We can see this by way of the Lotka-Volterra equations, also sometimes known as the predator-prey equations, which in turn drive the predator-prey model. The Lotka-Volterra equations can help us understand why cycles show up not just in farming or in markets, but everywhere. Mother Nature, it turns out, is a fan of boom and bust.
Alfred James Lotka was an American mathematician, physical chemist, and statistician who lived from 1880 to 1949. He proposed the earliest version of the Lotka-Volterra model, relating to self-starting chemical reactions, in 1910.
Lotka’s work was expanded on by Vito Volterra, an Italian mathematician and physicist, who lived from 1860 to 1940. Volterra was further inspired by his future son-in-law, Umberto D’Ancona, who was a marine biologist studying fish catches in the Adriatic Sea.
In the 1920s, with the help of a brilliant Russian thinker named Andrey Kolmogorov, the Lotka-Volterra equations were expanded to include “organic systems,” like ecosystems populated by plant and animal species. From this point, observations in nature confirmed the validity of the Lotka-Volterra equations, and the predator-prey model was born.
Without getting into the math — which involves symbolic notation and differential equations — we can observe that the predator-prey model revolves around three basic inputs: Predators, Prey, and Grass.
The predators eat the prey; the prey eat the grass; and the grass grows back quickly or slowly, or not at all, depending on how fast it gets eaten. These three inputs — predator, prey, and grass — are all you need for a self-sustaining cycle.
For the sake of example, let us say the predator is the Canada Lynx, a form of wildcat, and the prey is the Snowshoe Hare, a form of rabbit the lynx finds very tasty. In a simplified version of the model, here is what happens:
- The hare population booms thanks to a rich diet of grass.
- The lynx population also booms via plenty of hares to eat.
- The grass supply grows scarce, due to a glut of hares eating it.
- At the same time, there are lynxes eating hares left and right.
- These pressures cause the hare population to shrink.

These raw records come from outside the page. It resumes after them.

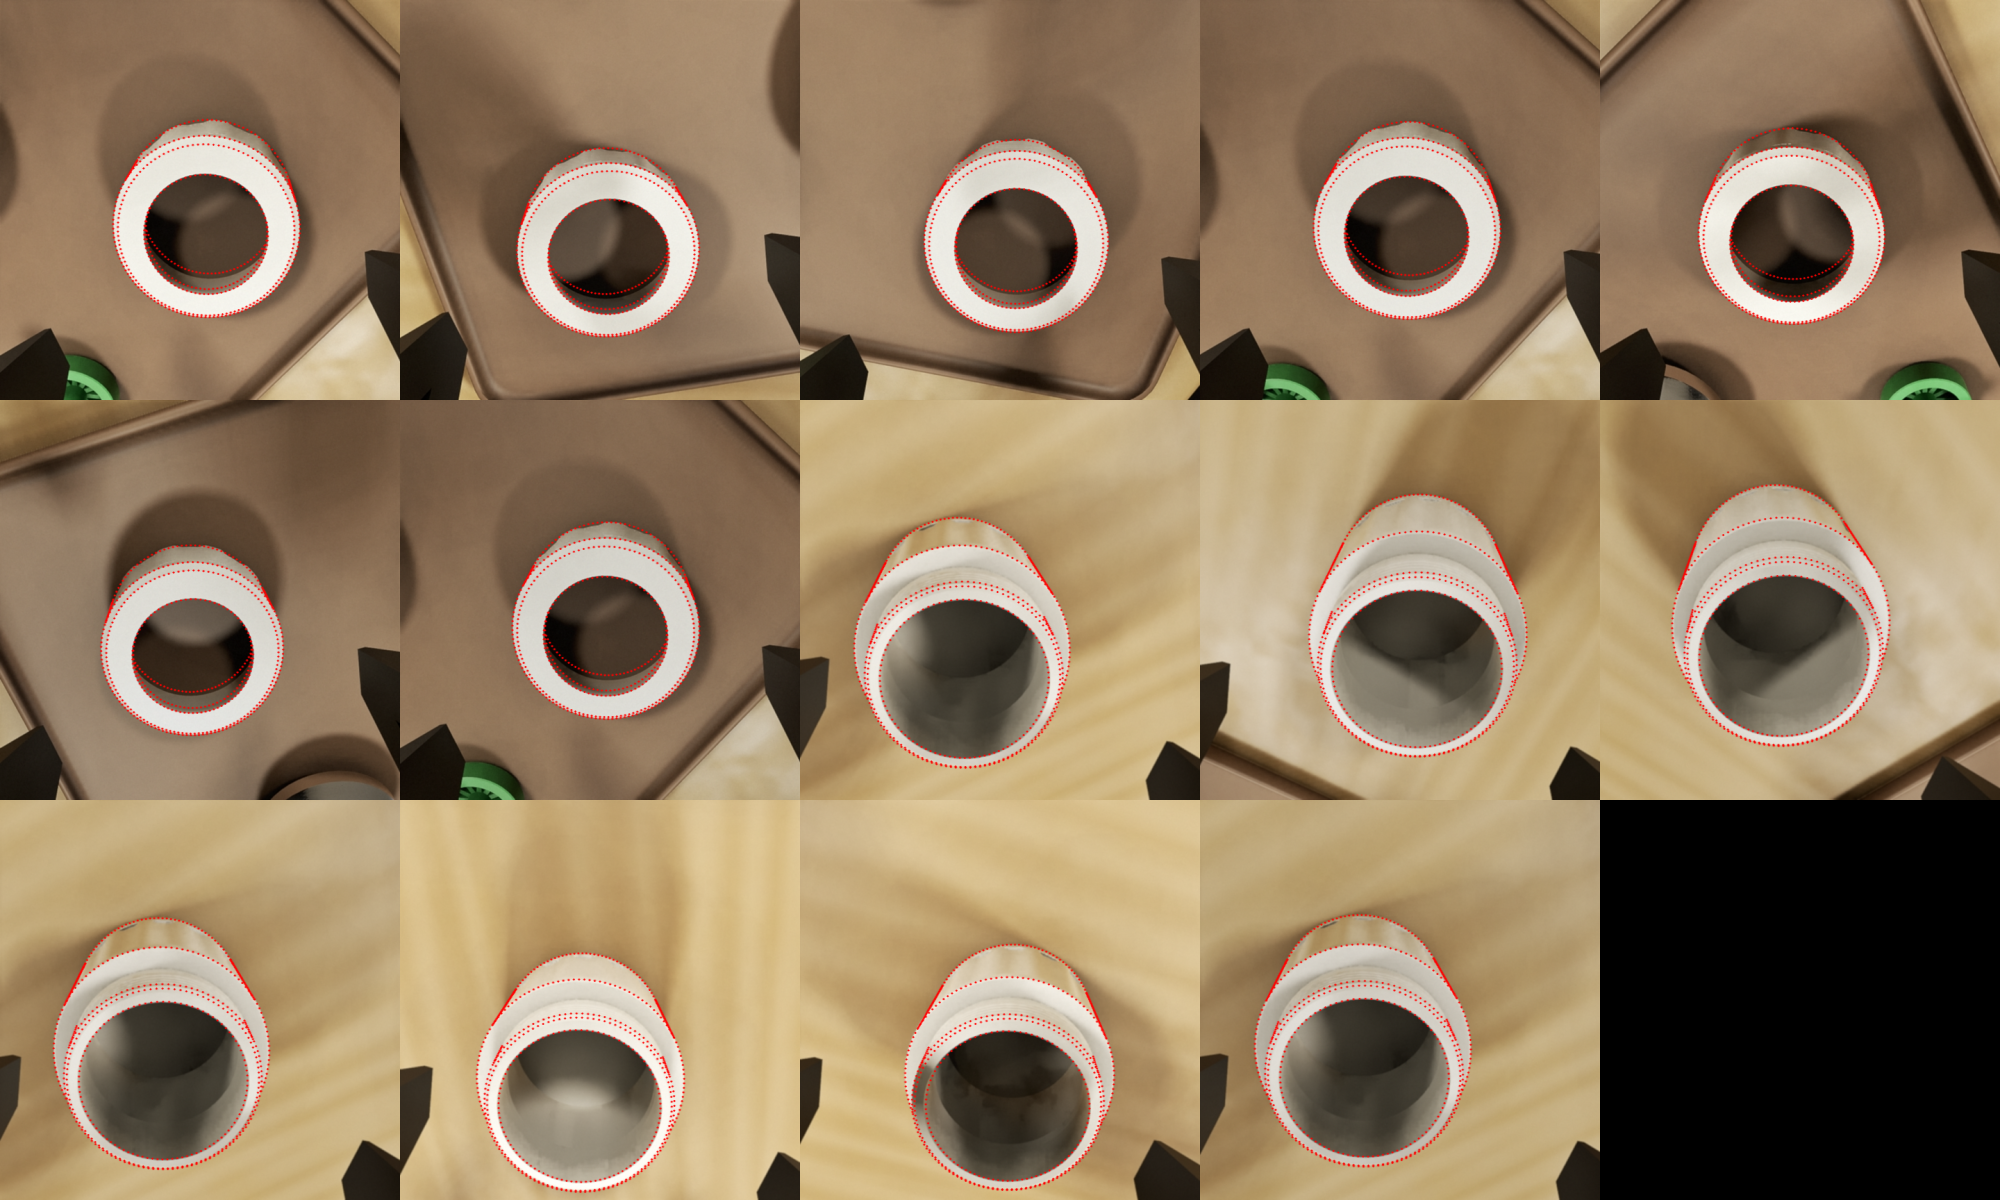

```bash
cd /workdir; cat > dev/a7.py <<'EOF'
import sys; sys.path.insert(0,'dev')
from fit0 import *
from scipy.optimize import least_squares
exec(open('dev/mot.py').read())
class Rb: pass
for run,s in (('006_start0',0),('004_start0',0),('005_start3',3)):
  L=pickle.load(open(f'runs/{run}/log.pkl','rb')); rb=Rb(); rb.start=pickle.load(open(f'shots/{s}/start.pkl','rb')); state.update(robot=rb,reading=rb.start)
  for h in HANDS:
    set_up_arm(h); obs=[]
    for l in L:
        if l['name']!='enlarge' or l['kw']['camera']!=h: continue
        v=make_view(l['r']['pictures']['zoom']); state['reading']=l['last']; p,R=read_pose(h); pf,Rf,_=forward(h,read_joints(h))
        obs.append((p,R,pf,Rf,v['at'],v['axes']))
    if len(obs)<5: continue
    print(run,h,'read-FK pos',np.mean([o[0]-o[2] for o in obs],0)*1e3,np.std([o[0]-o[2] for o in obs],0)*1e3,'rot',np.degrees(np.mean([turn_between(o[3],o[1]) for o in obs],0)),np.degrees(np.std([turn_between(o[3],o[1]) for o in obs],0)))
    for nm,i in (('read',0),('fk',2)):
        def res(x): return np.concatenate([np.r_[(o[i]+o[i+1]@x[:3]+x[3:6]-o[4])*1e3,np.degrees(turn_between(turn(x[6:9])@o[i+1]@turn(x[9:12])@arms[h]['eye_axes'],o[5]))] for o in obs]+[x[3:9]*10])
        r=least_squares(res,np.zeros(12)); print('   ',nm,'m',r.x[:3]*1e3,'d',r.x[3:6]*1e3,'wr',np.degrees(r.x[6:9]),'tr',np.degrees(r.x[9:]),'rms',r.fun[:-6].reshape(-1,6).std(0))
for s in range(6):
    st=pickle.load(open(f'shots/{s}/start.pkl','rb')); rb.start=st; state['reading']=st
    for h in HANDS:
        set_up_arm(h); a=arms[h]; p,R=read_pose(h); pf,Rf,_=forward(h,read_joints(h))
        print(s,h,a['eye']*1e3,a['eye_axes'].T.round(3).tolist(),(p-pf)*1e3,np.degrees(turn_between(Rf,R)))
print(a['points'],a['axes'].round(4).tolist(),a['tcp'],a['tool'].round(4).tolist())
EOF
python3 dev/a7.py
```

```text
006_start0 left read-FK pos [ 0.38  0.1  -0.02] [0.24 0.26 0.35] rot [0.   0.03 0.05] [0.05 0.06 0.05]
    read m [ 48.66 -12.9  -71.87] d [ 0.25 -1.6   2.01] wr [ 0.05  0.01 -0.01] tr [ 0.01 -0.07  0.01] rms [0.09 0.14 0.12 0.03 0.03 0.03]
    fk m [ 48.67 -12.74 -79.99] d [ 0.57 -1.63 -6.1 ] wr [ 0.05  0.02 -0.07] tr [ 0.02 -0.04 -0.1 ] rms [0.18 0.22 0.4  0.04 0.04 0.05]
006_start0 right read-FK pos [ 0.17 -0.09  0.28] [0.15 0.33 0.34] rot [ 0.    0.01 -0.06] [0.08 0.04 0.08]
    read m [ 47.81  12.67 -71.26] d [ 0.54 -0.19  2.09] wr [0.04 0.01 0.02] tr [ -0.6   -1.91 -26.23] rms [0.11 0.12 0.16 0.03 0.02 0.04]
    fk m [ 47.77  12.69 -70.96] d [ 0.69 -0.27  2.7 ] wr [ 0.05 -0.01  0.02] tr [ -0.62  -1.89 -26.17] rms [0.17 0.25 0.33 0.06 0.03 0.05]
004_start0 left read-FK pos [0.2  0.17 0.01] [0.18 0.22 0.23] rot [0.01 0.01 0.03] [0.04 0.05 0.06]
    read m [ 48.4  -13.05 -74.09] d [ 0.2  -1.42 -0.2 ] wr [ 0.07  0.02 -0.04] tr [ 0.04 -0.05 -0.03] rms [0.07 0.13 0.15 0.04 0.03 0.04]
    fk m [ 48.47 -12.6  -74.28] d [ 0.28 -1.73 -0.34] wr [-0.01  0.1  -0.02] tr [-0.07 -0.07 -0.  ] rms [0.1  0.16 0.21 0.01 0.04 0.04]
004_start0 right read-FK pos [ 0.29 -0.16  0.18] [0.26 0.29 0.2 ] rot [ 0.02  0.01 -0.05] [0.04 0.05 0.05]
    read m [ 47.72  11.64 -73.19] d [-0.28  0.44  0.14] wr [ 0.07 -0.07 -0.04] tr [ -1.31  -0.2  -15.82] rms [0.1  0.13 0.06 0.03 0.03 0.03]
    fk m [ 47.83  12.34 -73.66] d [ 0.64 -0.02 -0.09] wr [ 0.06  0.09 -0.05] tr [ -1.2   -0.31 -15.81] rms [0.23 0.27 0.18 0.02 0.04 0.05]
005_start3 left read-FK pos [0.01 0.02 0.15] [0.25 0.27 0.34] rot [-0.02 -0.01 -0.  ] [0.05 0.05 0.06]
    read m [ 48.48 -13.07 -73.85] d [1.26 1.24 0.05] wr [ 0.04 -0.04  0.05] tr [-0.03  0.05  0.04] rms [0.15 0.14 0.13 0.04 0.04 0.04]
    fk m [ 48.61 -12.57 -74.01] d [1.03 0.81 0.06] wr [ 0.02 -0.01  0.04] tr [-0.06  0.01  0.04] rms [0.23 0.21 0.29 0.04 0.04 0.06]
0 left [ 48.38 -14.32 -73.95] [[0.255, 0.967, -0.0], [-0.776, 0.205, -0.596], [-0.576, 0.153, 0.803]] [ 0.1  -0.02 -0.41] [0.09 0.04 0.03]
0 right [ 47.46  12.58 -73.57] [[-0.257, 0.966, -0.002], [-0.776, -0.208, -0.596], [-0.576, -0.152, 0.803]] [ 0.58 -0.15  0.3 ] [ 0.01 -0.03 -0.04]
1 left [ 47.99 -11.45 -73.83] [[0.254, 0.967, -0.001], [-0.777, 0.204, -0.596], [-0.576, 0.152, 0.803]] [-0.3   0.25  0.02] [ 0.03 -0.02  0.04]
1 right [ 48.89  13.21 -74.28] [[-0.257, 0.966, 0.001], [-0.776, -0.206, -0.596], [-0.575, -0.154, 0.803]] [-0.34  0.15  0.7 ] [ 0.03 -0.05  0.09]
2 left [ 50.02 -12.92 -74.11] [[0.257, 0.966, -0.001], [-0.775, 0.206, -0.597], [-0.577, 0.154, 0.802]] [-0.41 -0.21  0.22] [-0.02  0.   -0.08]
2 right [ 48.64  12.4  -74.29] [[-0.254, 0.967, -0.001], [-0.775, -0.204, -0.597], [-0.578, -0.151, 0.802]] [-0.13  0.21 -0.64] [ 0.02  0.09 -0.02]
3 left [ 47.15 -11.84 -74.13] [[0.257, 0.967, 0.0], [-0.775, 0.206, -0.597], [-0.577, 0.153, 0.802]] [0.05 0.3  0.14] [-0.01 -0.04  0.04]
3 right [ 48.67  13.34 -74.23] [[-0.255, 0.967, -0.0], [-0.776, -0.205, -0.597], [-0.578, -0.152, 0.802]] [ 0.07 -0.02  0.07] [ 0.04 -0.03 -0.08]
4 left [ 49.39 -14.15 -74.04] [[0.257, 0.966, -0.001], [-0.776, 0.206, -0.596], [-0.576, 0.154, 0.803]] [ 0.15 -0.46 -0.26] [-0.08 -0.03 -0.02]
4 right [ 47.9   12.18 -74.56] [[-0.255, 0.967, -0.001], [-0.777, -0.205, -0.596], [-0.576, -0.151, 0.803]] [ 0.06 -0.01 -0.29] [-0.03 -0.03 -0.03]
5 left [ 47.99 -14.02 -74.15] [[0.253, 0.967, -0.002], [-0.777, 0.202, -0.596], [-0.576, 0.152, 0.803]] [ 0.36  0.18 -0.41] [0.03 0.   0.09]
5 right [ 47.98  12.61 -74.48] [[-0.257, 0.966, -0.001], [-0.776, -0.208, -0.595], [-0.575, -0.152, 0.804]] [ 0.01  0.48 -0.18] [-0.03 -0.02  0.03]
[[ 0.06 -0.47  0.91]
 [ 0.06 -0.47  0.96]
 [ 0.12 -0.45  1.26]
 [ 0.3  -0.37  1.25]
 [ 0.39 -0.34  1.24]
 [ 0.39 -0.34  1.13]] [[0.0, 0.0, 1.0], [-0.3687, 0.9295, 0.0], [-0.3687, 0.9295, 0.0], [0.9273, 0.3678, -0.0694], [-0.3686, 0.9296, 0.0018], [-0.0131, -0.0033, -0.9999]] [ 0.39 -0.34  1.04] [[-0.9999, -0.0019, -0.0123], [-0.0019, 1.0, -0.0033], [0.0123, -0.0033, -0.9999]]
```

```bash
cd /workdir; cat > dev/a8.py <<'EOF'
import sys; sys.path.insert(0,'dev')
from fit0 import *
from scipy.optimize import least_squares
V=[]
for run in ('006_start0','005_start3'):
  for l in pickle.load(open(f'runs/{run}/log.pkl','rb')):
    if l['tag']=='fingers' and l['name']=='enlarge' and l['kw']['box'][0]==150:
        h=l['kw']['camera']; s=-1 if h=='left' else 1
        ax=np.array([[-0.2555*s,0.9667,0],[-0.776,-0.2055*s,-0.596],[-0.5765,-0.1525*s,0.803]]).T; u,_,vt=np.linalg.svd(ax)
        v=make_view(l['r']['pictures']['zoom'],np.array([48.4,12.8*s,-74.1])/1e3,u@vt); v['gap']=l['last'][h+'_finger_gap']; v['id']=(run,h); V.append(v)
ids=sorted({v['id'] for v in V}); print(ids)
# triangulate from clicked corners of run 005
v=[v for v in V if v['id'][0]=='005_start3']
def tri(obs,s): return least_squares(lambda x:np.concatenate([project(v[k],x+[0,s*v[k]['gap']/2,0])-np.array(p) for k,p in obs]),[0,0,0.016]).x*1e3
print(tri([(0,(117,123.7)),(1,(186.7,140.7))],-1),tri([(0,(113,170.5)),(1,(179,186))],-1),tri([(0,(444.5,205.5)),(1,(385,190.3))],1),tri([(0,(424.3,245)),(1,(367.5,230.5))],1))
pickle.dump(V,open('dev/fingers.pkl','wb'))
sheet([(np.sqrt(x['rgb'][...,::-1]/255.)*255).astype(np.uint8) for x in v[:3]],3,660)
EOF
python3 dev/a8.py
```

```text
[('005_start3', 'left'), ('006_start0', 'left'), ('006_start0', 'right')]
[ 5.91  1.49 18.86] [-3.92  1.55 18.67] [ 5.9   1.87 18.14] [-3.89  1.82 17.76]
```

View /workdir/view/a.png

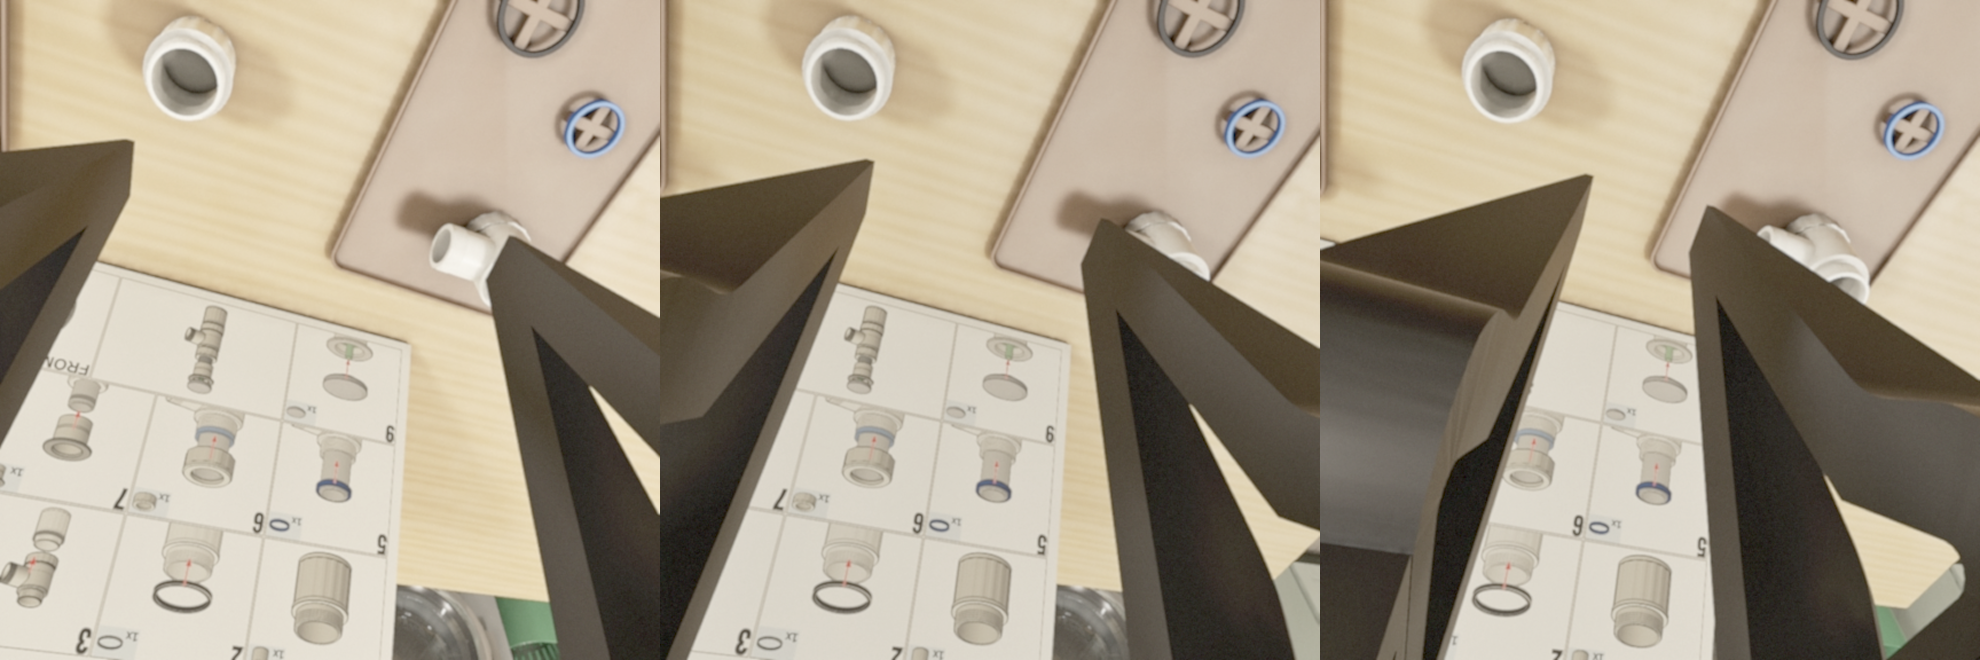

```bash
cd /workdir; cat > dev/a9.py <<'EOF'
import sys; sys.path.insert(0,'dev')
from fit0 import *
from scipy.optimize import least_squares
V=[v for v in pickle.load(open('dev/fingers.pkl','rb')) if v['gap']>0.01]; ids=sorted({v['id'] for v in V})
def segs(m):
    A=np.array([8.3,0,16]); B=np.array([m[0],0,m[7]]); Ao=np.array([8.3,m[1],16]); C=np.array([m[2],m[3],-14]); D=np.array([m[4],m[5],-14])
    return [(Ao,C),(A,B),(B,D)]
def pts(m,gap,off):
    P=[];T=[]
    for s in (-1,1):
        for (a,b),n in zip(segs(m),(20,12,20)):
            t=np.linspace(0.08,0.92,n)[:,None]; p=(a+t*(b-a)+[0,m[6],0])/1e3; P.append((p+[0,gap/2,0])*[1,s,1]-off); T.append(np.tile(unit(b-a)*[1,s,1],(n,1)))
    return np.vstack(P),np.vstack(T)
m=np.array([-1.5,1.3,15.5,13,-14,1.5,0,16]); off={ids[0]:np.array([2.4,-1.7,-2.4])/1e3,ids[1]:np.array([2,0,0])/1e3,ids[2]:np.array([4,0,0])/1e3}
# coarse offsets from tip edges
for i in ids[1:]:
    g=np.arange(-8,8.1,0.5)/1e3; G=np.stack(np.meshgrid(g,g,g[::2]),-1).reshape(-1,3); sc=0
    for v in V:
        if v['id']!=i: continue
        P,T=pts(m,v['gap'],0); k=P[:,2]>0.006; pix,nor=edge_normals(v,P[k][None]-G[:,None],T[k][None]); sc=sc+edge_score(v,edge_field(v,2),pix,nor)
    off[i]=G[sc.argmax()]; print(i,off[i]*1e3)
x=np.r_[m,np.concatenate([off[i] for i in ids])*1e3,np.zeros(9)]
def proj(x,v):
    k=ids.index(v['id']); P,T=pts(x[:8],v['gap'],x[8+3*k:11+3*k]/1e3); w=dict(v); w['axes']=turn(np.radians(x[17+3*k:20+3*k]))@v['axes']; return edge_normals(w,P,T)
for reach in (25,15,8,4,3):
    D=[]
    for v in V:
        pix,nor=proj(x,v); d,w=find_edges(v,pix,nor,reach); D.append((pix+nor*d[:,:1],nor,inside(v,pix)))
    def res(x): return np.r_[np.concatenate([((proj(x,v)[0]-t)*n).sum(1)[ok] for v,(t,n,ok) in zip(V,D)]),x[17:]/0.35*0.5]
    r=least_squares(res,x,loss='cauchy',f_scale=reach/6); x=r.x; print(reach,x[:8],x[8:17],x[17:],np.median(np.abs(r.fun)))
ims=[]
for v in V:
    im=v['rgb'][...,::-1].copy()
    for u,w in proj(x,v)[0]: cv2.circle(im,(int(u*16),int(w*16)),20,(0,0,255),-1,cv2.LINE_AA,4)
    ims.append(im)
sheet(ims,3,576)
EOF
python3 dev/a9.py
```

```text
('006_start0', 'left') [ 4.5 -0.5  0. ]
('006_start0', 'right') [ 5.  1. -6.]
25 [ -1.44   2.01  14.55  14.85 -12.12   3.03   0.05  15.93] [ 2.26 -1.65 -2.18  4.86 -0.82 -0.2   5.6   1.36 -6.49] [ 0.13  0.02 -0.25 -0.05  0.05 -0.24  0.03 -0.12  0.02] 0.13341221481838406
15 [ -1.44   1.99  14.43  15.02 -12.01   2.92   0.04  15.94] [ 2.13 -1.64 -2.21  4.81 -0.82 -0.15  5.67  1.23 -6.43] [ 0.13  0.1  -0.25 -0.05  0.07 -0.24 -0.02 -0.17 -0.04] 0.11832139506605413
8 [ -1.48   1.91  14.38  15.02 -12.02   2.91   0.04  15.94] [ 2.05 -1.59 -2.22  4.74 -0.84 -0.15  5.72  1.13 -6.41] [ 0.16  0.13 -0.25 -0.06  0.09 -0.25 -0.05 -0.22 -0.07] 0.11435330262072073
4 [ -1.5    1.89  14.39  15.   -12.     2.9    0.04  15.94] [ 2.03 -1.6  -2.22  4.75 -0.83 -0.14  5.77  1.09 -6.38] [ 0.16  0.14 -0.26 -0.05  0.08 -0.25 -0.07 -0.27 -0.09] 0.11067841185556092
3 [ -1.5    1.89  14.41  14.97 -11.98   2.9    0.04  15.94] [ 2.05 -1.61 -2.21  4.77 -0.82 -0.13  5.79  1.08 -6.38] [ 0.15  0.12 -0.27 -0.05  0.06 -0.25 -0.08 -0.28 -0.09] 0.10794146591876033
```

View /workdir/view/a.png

- At this point there is a “bust” — a hare population collapse.
- A lack of grass, plus lots of predators, reduces the number of hares.
- The lynx population, now starved for food, collapses too.
- The reduction of the hare population is a respite for the grass.
- In the absence of too many hares, the grass becomes plentiful.
- At this point, the cycle repeats from step one.
We can actually see this boom-bust pattern via recorded data from the Hudson’s Bay Company, which sold lynx and hare fur pelts in large quantities between 1845 and 1935. You can see the peaks and troughs of the cycle pattern, via total number of lynx and hare furs sold, in the Wikipedia chart below.
Note that the relationship between predator, prey, and grass, as described here, creates a form of ecological balance.
If the hares were allowed to completely run wild, they would arguably eat all the grass and then starve, at which point the hare population would drop to zero. The lynx population regulates the hare population, which in turn keeps the hares from wiping out the self-replenishing grass.
In the absence of some disturbing outside factor, the Lotka-Volterra equations describe a predator-prey relationship that can cycle indefinitely (as long as energy from the sun keeps nourishing the grass). The cycle simply repeats, over and over again, with highs and lows in the lynx and hare population self-correcting through natural means.
The key thing to understand here is that, while the Lotka-Volterra equations describe a steady long-term relationship, there is a natural boom-bust rhythm within that steady long-term pattern. On a month to month or season to season basis, the hare population could be booming — or it could be busting, depending on the particular cycle point and various interrelated factors.
This is how markets behave too. Investors have the potential to greatly improve their long-term results by understanding this dynamic, and we are broadening and deepening our research efforts here at TradeSmith to track and explain the cycles that truly matter.